Review: BET Experience: N.W.A, Kendrick Lamar capture L.A. hip-hop history
How sad that Ice Cube, MC Ren and DJ Yella can reunite in 2015 to perform N.W.A’s best-known (and unprintable) anti-police anthem and have so much new footage of brutality against young people of color to project onstage.
The clips came from Ferguson, Mo., Staten Island, N.Y., a McKinney, Texas, pool party and other places around America. As the trio rapped about fighting back against a ceaseless police state, stagehands drove an LAPD car across the Staples Center stage with its flashers on.
It was a classic bit of old-school hip-hop theatrics, but one that everyone in the arena felt acutely. So much has changed in America since that 1988 single was released. And yet, as all that footage showed, so little has changed at all.
The return of the influential Compton hip-hop group was the centerpiece of Saturday’s concert at Staples Center as part of the weekend-long BET Experience. It wasn’t a full return: founding member Eazy-E died in 1995 of AIDS complications, and Dr. Dre continued to keep his distance with a new career as a billionaire music and headphone mogul at Apple.
But after more than 25 years, N.W.A’s return as part of an all-star bill underlined how hip-hop crews have fundamentally changed the way L.A. defines itself.
The night started with a contemporary group that comes out of N.W.A’s Compton legacy, but took it in a different, more reflective direction. Top Dawg Entertainment, the label that fostered Kendrick Lamar, Schoolboy Q and a coterie of other talents, brought out most of its marquee names to open the show. J Rock and Ab Soul haven’t had the chart success of Lamar and Q, but their brief showcases underscored how having a group of like-minded musicians can refine everyone’s individual talents.
Newcomer Isaiah Rashad shined in his quick set, while the charismatic and flinty Q did his best to stir up a laid-back early crowd with crossover hits like “Hands on the Wheel,” “Studio” and “Collard Greens” (“This aint a jazz concert,” he jibed, though to be fair, it was just past 8 p.m.)
Lamar breezed through a set of hits from his breakthrough 2012 album, “good kid, m.A.A.d. city.” His 2015 followup, “To Pimp a Butterfly,” was perhaps the year’s most instantly acclaimed LP, but its dips into jazz fusion and meta-conversations with Tupac Shakur might have been a harder sell at a truncated mainstream event like this.

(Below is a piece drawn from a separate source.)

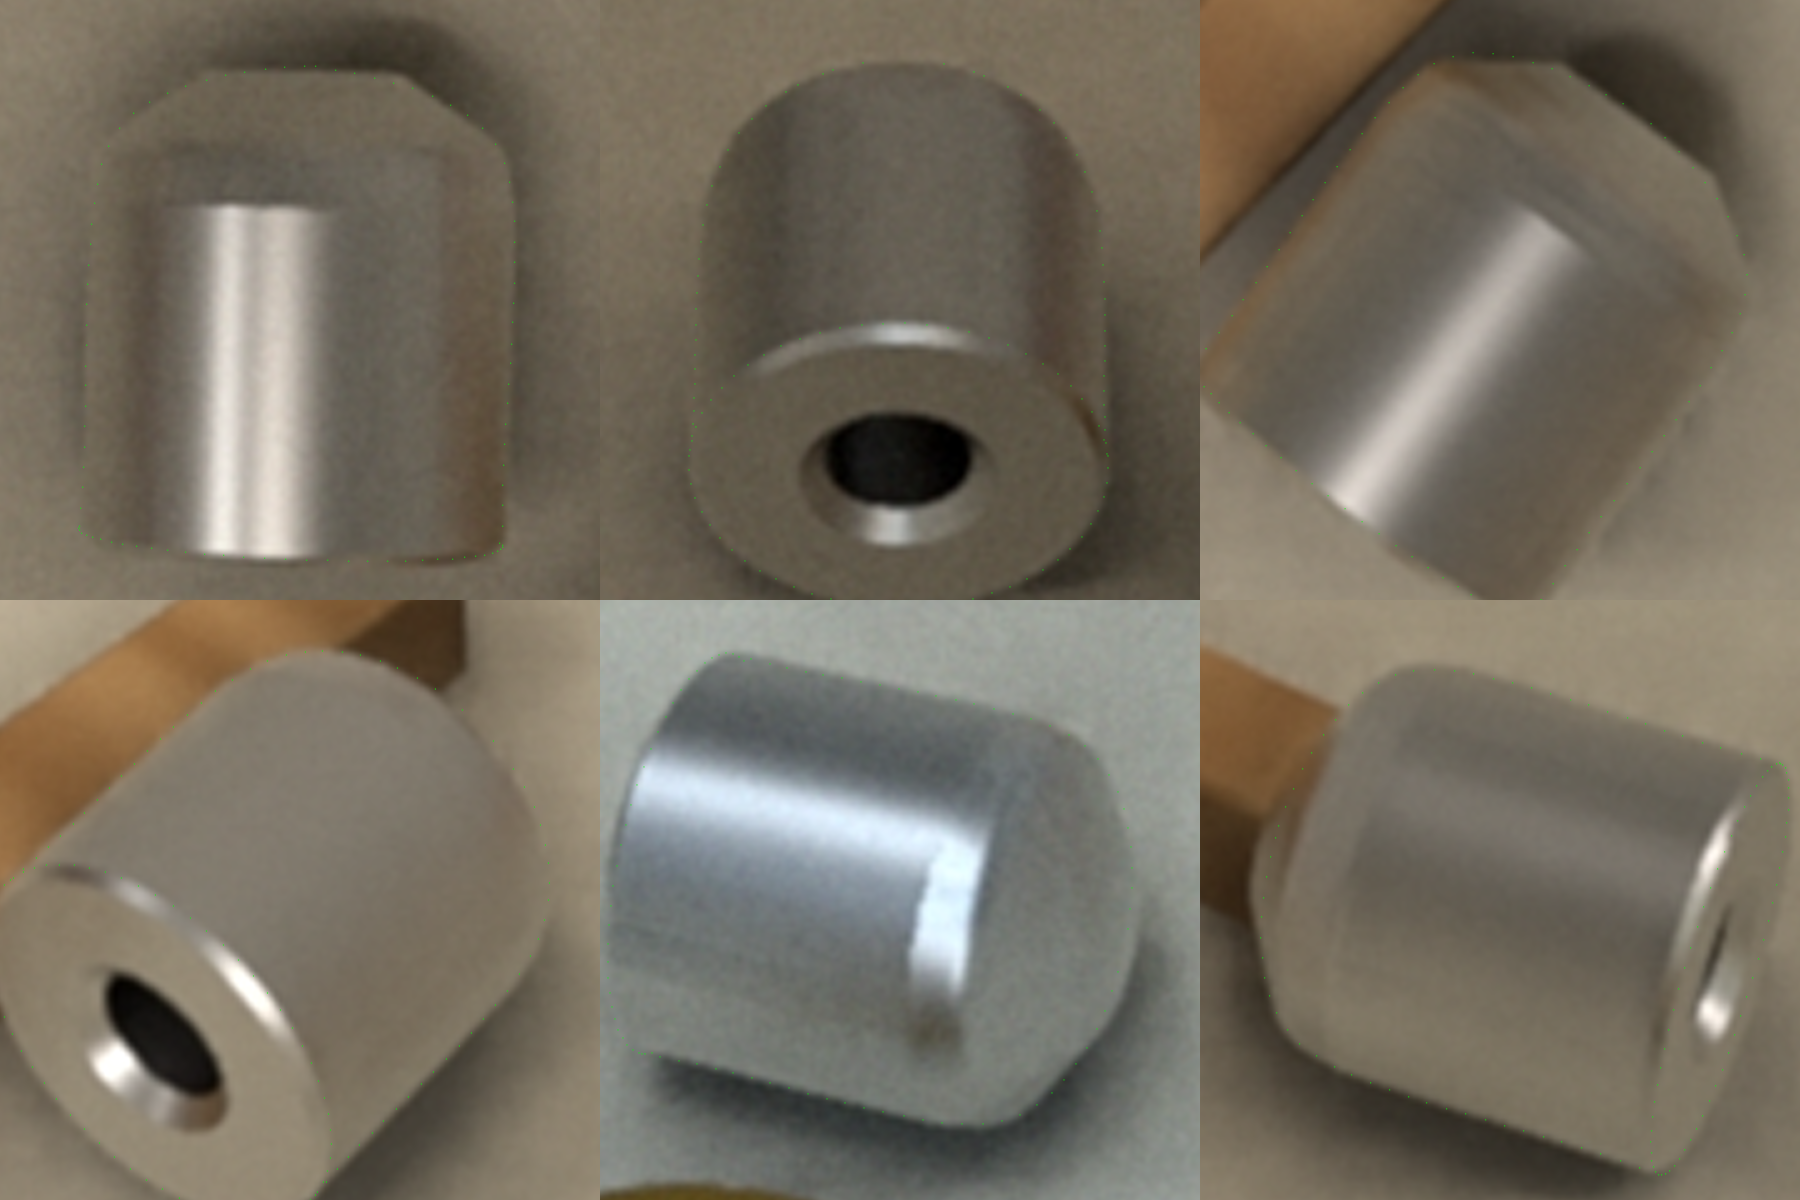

The funk bounce of “Butterfly’s” “King Kunta” and the disco swerve of “i” were pure joy, however.
Snoop Dogg has settled into a sort of elder statesman life: once a commander of his genre, now a global ambassador for peace and goodwill. While Snoop has a sneakily good album of trimmed-up funk called “Bush” out, his BET show culled from his ‘90s g-funk hits, especially those on his breakout LP, “Doggystyle.” “Ain’t No Fun” and “Gin & Juice” will outlive us all, and even though his messy set went heavy on guests (including Warren G, Kurupt, Too Short and Lady of Rage), it still felt like an L.A. house party gone charmingly off the rails.
When Ice Cube walked out to close the night, he opened with the searing “Natural Born Killaz,” a track that featured Dr. Dre and offered a hopeful sign he might show up after all. Dre didn’t, in the end, but Cube took the occasion to re-assert his own importance in the L.A. canon. “This is my first time up in Staples Center,” he admitted. If fans had thought he was off “getting high off that Coors light,” he joked (referencing his goofball beer ad campaign), they’d be forgiven -- but corrected.
From N.W.A staples like “Gangsta Gangsta” to solo hits “Check Yo Self,” Cube’s rangy set was a bracing tonic that ramped up anticipation for the forthcoming “Straight Outta Compton” biopic. If that movie can capture the mood and vitality of the era’s music, as Cube did in his show, it will be a needed achievement.
Though N.W.A’s set centerpiece featured a blast of frustration at the police, Cube ended with an even more beloved tune, “It Was a Good Day.” After so many gunshots and anger reflected in a decade-spanning overview of L.A. hip-hop, finally something smooth, slow-rolling and hopeful to take us home.